Serial lovers, a style of comportment, a lapse in judgement, a failure of restraint, an excess of desire—these were not crimes in and of themselves, but indications of impaired will and future crime. Those charged were not technically guilty of breaking the law or having committed a crime, so as a result, they were not protected by regular forms of due process, but subject to the discretion of the magistrate as to whether to suspend sentence, offer probation or commit the accused to the reformatory or other appropriate institutions. As a result of this discretion, many young black women who were first-time offenders, or to be more exact, young black women who had their first encounter with the police were likely to be sentenced to the reformatory for three years.

Young women’s sexual activity, it was believed, led “directly to the entrance of the minor upon a career of prostitution.”

The wayward were guilty of a manner of living and existing deemed dangerous, and were a risk to the public good. Formally, they were not juvenile delinquents because “delinquency includes the commission of an act which if committed by an adult would be adjudged a crime and punished as such.” In contrast, the provisions of the Wayward Minors Act held that “the definition of a wayward minor includes only non-criminal acts but which indicate the imminence of future criminality.

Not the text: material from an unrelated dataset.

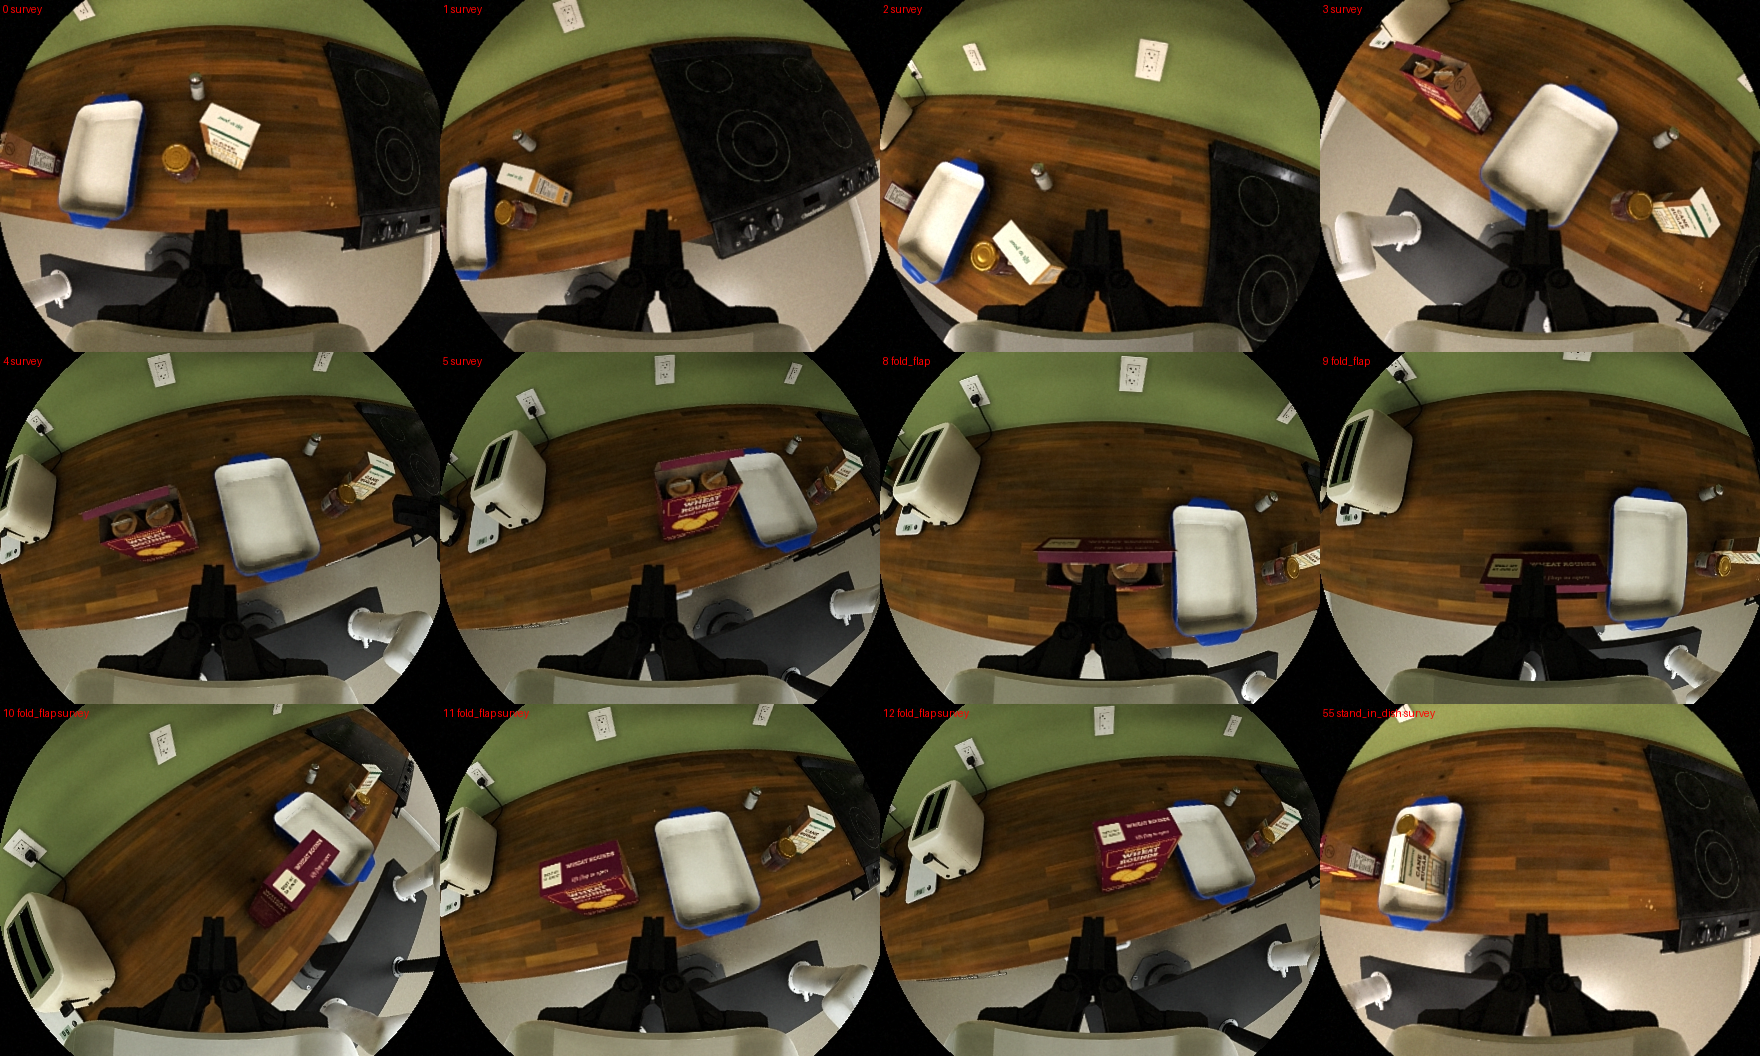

The paradox was that minor infractions and statutory offenses were subject to more severe forms of punishment than actual crimes. A girl convicted as a wayward minor might receive an indeterminate sentence of three years, while a woman convicted of prostitution might receive sixty days at the workhouse. When the young Billie Holiday appeared before the Women’s Court after being arrested in a disorderly house, the fourteen-year-old Elinora Harris gave her name as Eleanor Fagan, which was her grandmother’s surname, and pretended she was twenty-one in order to avoid a custodial sentence of three years at the reformatory in favor of a short stint at the workhouse. As she had hoped, the judge (Jean Norris) sentenced her to four months in the workhouse at Blackwell’s Island. This sentence was a month longer than the sentence received by the neighbor who raped her when she was eleven.

Wayward minor laws brought conduct such as drinking, dancing, dating (especially interracial liaisons), having sex, going to parties and cabarets, inviting men to your room, and roaming the street under the control of the police and the courts. These counter-conducts (different ways of conducting the self directed at challenging the hierarchy of life produced by the color line and enforced by the state) or errant ways of living were seized by the state in its calculation of social risks and dangers. Risk was the metric for tabulating future crimes and this foreshadowing determined the outcomes of young black women already targeted and vulnerable to myriad forms of state violence. The actuarial logic at work predicted the kind of persons and the kind of acts that were likely to lead to crime and social disorder. State racism exacerbated the reach of wayward minor laws, marking blackness as disorderly and criminal.


Harriet Powell has been credited with nothing: she remains a surplus woman of no significance, a nobody deemed unfit for history and destined to be a minor figure. What errant thoughts and wild ideas encouraged her to flout social norms and live outside and athwart the law in pursuit of pleasure and the quest for beauty? Or to never settle and keep running the streets? Was it to experience something akin to freedom or to enjoy the short-lived transport of autonomy? Was it the sweetness of phrases like I want you, I go where I please, Nobody owns me rolling around in her mouth?